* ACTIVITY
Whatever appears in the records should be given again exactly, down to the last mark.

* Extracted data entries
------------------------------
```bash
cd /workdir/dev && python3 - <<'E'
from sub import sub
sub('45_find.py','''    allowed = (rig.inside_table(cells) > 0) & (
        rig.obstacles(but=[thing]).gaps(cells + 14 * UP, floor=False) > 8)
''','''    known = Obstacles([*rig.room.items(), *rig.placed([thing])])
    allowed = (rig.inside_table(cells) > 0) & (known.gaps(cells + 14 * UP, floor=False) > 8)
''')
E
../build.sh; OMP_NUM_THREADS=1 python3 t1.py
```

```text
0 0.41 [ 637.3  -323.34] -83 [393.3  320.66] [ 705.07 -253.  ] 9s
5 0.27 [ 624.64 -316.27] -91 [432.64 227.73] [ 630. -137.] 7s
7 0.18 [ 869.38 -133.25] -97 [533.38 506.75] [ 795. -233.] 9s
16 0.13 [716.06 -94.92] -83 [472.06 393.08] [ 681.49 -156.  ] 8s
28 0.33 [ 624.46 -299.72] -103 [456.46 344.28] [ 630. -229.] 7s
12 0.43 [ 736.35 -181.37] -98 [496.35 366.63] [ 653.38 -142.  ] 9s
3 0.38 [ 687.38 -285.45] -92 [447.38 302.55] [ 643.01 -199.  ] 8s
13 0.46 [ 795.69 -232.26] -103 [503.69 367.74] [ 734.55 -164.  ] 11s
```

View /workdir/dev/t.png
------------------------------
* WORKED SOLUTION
```bash
cd /workdir/dev && python3 - <<'E'
from sub import sub
sub('45_find.py','''    allowed = (rig.inside_table(cells) > 0) & (
        rig.obstacles(but=[thing]).gaps(cells + 14 * UP, floor=False) > 8)
''','''    known = Obstacles([*rig.room.items(), *rig.placed([thing])])
    allowed = (rig.inside_table(cells) > 0) & (known.gaps(cells + 14 * UP, floor=False) > 8)
''')
E
../build.sh; OMP_NUM_THREADS=1 python3 t1.py
```

```text
0 0.41 [ 637.3  -323.34] -83 [393.3  320.66] [ 705.07 -253.  ] 9s
5 0.27 [ 624.64 -316.27] -91 [432.64 227.73] [ 630. -137.] 7s
7 0.18 [ 869.38 -133.25] -97 [533.38 506.75] [ 795. -233.] 9s
16 0.13 [716.06 -94.92] -83 [472.06 393.08] [ 681.49 -156.  ] 8s
28 0.33 [ 624.46 -299.72] -103 [456.46 344.28] [ 630. -229.] 7s
12 0.43 [ 736.35 -181.37] -98 [496.35 366.63] [ 653.38 -142.  ] 9s
3 0.38 [ 687.38 -285.45] -92 [447.38 302.55] [ 643.01 -199.  ] 8s
13 0.46 [ 795.69 -232.26] -103 [503.69 367.74] [ 734.55 -164.  ] 11s
```

View /workdir/dev/t.png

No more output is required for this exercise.